BÖLÜM-10

374 8 1
                                    

Hepimiz sus pus olmuştuk. Derin'le birbirimize bakıyorduk. Bu neydi şimdi? Ne yapmaya çalışıyordu bu psikopat?

"Lan bu Toprak bizim 12lerdeki Toprak mı?

Egemen şaşırarak sormuştu. Maşallah ben hariç herkes tanıyordu bu psikopatı. Iyi ama Toprak böyle bir şey yapmazdı ki. Birincisi o çiçek gönderecek kadar ince biri değil, aksine teşekkürümü yok sayıp çekip gidecek kadar öküz biri. Ikincisi o bana sürtük der, salak der, küçük der her türlü hakareti eder ama prenses... Asla. Üçüncüsü ve en önemlisi o tüm gece zaten benimleydi, sabah da benimleydi, okulda bile değildi ki.

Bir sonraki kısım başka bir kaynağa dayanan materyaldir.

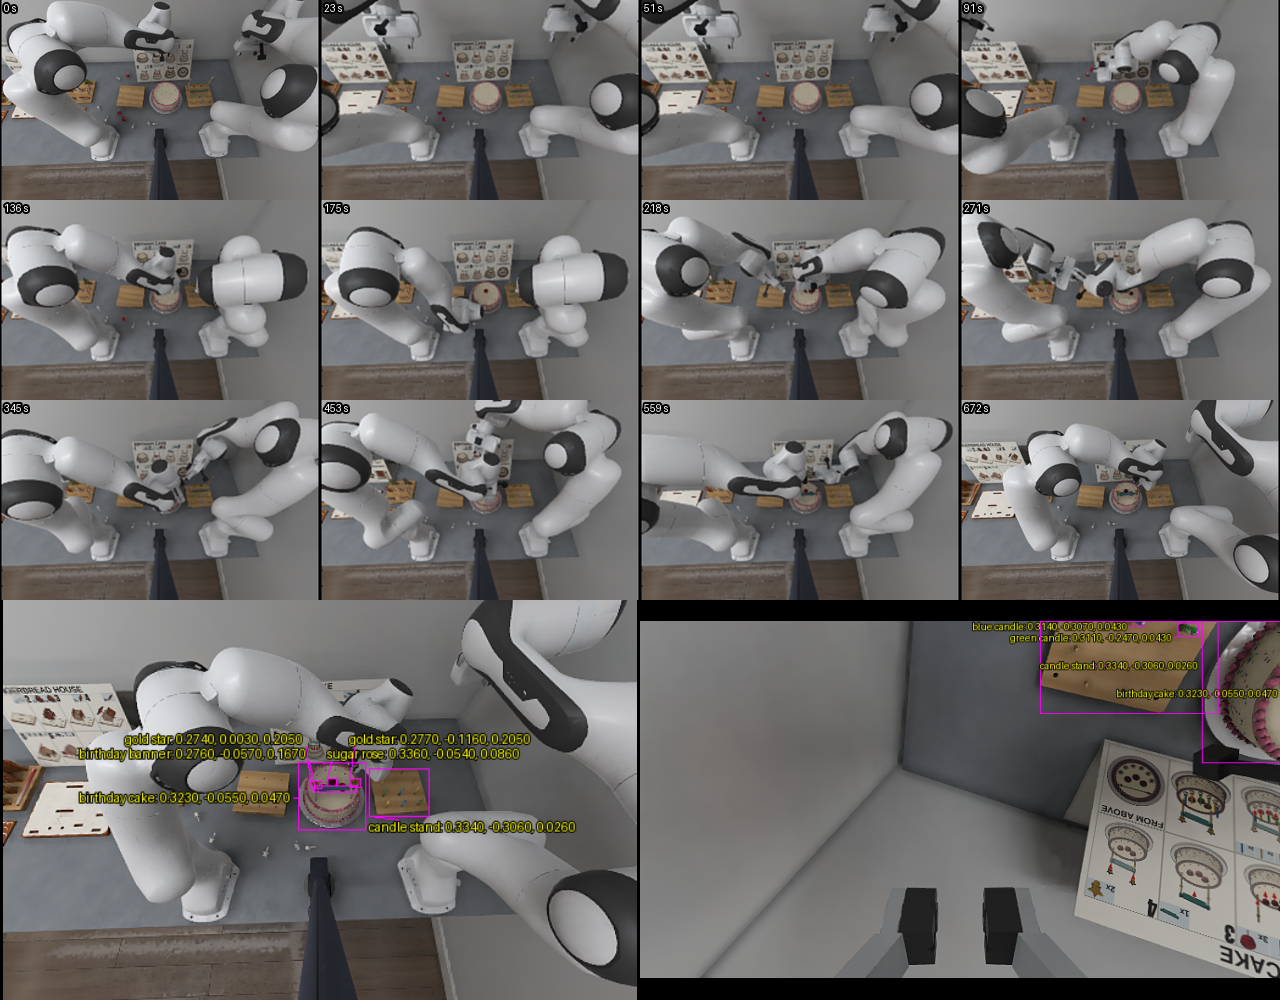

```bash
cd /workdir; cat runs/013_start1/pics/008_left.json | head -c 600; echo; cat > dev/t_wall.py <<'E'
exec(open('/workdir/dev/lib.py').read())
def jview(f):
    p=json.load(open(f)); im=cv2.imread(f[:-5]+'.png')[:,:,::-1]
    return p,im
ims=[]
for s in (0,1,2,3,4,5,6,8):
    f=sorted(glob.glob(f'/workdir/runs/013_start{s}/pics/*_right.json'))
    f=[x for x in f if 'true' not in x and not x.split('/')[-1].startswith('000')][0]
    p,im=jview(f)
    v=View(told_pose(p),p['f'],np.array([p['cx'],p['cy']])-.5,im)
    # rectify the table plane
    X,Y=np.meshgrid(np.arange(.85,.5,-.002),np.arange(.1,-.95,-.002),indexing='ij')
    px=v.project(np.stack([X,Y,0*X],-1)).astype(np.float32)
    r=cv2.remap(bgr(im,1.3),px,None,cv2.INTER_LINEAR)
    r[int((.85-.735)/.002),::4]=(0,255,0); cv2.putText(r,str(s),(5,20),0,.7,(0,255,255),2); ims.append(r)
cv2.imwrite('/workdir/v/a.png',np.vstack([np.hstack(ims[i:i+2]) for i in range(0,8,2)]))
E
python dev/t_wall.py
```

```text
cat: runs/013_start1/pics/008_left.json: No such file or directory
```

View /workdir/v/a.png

Düşüncelerimden arındığımda Batuhan'ın ters ve öfkeli bakışlarıyla karşı karşıyaydım. Açıklama yapmam gerekiyordu. Boğazımı temizledim.

"O çiçekler Toprak'tan olamaz."

'Neden' diye sorarcasına bakıyordu.

"Birincisi Toprak benden hiç hoşlanmaz hatta nefret eder, prenses demesi imkansız. Ikincisi.. Merdivenden düşme durumumu bile bilmiyor ki, siz hariç kimse bilmiyor. Annem bile"

Sesim gerçekten net ve ikna ediciydi. Ve kurtarıcı meleğim Derin devreye girdi.

"Ayrıca Toprak bugün okulda bile değildi. "

Egemen dönüp 'sen nerden biliyosun' der gibi baktığında tekrar konuştu.

"Temsilci toplantısı vardı ya, Toprak da bende kendi sınıflarımızın temsilcisiyiz . Yoklamada o yoktu, gelmemişti."

Egemen rahatlamış gibi görünüyordu. Hatta Batuhan'da. Ama o rahatlama kısa sürmüştü. Onu gönderen Toprak değilse kimdi?

Yine büyük bir sessizliğe bürünmüştük. Birbirimize bakıyor düşünüyorduk. Ama hiçbirimiz herhangi bir tahminde bulunamadık.

Bir süre sonra buna bir sünger çekmeye karar verdik. Çiçeği çöpe attıktan sonra farklı konulardan muhabbet ettik. Uzun süre konuşmuş gülüşmüştük. Yemek yapıp pizza söyleme konusunda tartıltığımızda Batu ve Egemen zehirlenmek istemediklerini söyleyerek zorla pizza söyletmişti.

Pizzalarımızı yerken sessiz sinema oynamaya başlamıştık. Batuhan ve ben, Derin ve Egemen'e karşı.

Akşam boyu sessiz sinema, tabu gibi oyunlar oynayıp karaoke yaparak eğlenmiştik. Saat 11i geçtiğinde ben Batu'nun dizine, Derin Ege'nin dizine uzanmıştı. Batuhan saçımla oynuyordu. Bir yandanda Egemen ve Batu basketbol muhabbeti yapıyor bizse dinliyorduk.

Dün gecenin aksine bu gece çok mutluydum. Dünüm kabu gibiyken bu gecem rüya gibiydi. Hayat neden bu kadar dengesiz?

Batuhan beni uyandırdığında hala dizinde yatıyordum. Egemen ve Batu konuşurlarken Derin ve ben uyuyakalmıştık ve saat 2yi bulmuştu. Bizi uyandırdılar. Yukarı çıktık. Egemen ve Batuhan 2.kattaki misafir odasında karşılıklı tekli yataklarda yatacaklardı. Onlara odayı hazırlayıp Derinle çatı katına, odama çıktık. Bizde benim çift kişilik yatağımda birlikte yattık. Yatağa yatıp ışığı kapattığım an uyumuştum.

Ertesi sabah erkenden kalkmıştık. Hepimiz okula gidecektik. Bu gece bizde kalacakları belli olduğundan hazırlıklı gelmişlerdi.

Okul formalarımızı giyip hazır olduktan sonra çıktık evden. Batu ve ben, Derin ve Egemen sahil yolunda el ele yürüdük. Egemen'in sıklıkla takıldığı bir mekana girip deniz manzaramızla kahvaltımızı yaptıktan sonra okulun yolunu tuttuk.

...

Tenefüste Egemen ve Batuhan'ın basketbol oynamak için spor salonuna inmelerini fırsat bilerek Toprak'ın yanına gittim.